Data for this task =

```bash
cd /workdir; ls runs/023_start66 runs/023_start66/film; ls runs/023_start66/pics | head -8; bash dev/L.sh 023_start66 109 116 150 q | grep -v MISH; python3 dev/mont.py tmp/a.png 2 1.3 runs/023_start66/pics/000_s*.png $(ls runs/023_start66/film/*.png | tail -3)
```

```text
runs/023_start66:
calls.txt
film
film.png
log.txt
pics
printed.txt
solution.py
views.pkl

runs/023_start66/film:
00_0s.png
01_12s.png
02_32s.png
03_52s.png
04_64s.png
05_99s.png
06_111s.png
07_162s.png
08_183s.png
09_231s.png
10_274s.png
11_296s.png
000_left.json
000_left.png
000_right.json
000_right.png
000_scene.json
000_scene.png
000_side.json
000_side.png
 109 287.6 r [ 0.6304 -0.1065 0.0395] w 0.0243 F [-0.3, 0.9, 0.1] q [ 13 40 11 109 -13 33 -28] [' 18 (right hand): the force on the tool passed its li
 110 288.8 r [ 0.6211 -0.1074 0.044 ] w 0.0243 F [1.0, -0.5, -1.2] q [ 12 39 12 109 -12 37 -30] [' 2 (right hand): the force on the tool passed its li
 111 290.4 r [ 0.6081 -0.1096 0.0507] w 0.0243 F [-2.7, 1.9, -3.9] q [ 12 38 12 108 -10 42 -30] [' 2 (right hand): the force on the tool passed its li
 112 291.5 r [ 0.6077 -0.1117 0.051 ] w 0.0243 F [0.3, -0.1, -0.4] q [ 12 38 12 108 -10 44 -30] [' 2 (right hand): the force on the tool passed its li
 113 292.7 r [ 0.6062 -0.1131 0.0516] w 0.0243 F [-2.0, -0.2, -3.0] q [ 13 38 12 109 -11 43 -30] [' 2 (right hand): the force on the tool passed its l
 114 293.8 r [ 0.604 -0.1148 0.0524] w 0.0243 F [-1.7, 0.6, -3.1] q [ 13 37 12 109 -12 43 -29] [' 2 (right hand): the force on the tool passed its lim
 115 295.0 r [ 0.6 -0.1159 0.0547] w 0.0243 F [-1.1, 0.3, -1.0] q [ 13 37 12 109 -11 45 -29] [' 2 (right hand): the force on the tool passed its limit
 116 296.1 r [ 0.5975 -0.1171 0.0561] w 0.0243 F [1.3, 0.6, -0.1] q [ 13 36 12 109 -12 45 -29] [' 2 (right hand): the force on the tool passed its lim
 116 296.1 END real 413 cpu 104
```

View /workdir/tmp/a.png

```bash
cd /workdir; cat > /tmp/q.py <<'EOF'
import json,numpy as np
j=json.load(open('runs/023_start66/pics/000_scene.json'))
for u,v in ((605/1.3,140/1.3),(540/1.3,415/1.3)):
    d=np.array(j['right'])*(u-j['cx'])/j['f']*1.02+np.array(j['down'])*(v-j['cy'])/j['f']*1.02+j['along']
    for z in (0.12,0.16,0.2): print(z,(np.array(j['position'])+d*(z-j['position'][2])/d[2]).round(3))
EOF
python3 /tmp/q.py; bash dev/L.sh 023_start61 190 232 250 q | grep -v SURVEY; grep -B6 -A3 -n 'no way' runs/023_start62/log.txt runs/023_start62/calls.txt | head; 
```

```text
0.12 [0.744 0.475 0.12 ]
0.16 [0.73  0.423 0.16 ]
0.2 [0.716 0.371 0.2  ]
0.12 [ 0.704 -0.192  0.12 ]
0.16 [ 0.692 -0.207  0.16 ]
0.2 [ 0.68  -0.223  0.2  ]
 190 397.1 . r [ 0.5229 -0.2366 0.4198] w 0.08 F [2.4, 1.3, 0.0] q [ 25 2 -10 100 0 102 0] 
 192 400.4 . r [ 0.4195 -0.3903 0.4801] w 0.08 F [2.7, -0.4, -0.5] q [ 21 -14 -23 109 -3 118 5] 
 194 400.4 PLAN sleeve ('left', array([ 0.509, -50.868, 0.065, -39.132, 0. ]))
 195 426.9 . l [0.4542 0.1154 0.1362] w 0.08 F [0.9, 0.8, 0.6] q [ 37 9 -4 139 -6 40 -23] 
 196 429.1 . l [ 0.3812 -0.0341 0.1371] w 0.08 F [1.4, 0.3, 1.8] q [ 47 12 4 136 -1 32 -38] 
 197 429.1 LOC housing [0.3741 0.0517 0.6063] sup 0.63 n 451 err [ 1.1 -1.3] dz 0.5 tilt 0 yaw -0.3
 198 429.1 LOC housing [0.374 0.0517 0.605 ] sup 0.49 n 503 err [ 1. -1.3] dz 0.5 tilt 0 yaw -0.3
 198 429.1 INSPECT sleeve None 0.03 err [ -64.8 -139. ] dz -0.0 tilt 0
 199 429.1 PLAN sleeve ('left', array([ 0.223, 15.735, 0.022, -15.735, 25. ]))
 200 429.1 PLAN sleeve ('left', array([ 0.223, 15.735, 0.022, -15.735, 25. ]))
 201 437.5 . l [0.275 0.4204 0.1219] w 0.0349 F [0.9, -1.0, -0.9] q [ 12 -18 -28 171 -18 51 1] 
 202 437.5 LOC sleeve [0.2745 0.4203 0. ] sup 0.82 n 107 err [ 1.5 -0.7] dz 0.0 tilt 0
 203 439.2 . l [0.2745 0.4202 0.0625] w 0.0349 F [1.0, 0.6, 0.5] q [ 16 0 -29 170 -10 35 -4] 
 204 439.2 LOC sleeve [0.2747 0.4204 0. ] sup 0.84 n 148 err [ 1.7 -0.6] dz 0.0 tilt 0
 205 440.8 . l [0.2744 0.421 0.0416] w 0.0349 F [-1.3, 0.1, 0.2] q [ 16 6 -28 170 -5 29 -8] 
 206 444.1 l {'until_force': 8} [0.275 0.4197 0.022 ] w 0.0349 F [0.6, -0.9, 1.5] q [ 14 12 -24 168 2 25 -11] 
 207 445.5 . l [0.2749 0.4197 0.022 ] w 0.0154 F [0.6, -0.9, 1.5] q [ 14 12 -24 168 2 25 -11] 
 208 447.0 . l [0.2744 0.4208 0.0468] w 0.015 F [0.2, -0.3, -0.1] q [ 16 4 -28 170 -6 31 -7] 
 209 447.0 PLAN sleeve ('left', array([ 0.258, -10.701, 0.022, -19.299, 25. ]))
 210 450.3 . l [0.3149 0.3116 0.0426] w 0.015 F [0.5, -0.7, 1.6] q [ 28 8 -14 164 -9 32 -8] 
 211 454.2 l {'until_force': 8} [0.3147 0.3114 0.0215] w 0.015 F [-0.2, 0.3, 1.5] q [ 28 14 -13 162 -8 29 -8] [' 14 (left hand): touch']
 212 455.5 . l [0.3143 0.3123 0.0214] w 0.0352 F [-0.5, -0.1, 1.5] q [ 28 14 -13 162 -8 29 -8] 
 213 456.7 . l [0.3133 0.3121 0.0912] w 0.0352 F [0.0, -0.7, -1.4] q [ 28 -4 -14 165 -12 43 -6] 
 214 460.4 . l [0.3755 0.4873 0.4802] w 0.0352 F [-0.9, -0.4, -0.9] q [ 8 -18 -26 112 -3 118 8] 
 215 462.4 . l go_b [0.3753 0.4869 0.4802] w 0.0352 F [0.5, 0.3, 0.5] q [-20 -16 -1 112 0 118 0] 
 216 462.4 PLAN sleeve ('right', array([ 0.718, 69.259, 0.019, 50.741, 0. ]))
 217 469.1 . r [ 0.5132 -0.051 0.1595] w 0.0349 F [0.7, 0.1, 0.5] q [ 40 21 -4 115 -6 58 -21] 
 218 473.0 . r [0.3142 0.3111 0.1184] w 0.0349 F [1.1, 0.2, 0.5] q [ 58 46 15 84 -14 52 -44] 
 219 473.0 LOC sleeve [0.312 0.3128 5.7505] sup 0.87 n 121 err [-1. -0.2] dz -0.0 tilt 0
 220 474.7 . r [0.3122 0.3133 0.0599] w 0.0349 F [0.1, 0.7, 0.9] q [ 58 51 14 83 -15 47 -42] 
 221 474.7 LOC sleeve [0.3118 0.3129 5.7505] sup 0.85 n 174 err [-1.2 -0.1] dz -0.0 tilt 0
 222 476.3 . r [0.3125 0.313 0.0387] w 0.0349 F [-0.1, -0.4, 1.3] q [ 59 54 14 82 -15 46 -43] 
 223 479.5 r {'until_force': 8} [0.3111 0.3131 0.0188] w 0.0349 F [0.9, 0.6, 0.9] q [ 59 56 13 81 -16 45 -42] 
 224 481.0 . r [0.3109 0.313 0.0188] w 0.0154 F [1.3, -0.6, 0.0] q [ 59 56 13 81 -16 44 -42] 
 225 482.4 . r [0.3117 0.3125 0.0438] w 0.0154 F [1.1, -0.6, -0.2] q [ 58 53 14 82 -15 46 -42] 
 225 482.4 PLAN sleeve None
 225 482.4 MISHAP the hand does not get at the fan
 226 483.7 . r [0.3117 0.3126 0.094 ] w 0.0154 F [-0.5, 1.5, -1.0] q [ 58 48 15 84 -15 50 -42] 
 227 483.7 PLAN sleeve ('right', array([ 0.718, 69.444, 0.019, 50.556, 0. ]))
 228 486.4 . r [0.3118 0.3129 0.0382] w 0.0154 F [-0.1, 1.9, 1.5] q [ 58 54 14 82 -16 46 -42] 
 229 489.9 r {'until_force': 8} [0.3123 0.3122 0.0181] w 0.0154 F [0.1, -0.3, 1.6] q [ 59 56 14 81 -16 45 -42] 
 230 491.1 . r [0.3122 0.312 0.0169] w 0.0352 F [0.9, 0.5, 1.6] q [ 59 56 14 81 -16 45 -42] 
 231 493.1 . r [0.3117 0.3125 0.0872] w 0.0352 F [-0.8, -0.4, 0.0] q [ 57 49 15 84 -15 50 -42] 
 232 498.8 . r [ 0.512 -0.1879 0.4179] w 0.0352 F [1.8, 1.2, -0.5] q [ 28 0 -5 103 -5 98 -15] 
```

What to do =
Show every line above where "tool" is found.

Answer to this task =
 109 287.6 r [ 0.6304 -0.1065 0.0395] w 0.0243 F [-0.3, 0.9, 0.1] q [ 13 40 11 109 -13 33 -28] [' 18 (right hand): the force on the tool passed its li
 110 288.8 r [ 0.6211 -0.1074 0.044 ] w 0.0243 F [1.0, -0.5, -1.2] q [ 12 39 12 109 -12 37 -30] [' 2 (right hand): the force on the tool passed its li
 111 290.4 r [ 0.6081 -0.1096 0.0507] w 0.0243 F [-2.7, 1.9, -3.9] q [ 12 38 12 108 -10 42 -30] [' 2 (right hand): the force on the tool passed its li
 112 291.5 r [ 0.6077 -0.1117 0.051 ] w 0.0243 F [0.3, -0.1, -0.4] q [ 12 38 12 108 -10 44 -30] [' 2 (right hand): the force on the tool passed its li
 113 292.7 r [ 0.6062 -0.1131 0.0516] w 0.0243 F [-2.0, -0.2, -3.0] q [ 13 38 12 109 -11 43 -30] [' 2 (right hand): the force on the tool passed its l
 114 293.8 r [ 0.604 -0.1148 0.0524] w 0.0243 F [-1.7, 0.6, -3.1] q [ 13 37 12 109 -12 43 -29] [' 2 (right hand): the force on the tool passed its lim
 115 295.0 r [ 0.6 -0.1159 0.0547] w 0.0243 F [-1.1, 0.3, -1.0] q [ 13 37 12 109 -11 45 -29] [' 2 (right hand): the force on the tool passed its limit
 116 296.1 r [ 0.5975 -0.1171 0.0561] w 0.0243 F [1.3, 0.6, -0.1] q [ 13 36 12 109 -12 45 -29] [' 2 (right hand): the force on the tool passed its lim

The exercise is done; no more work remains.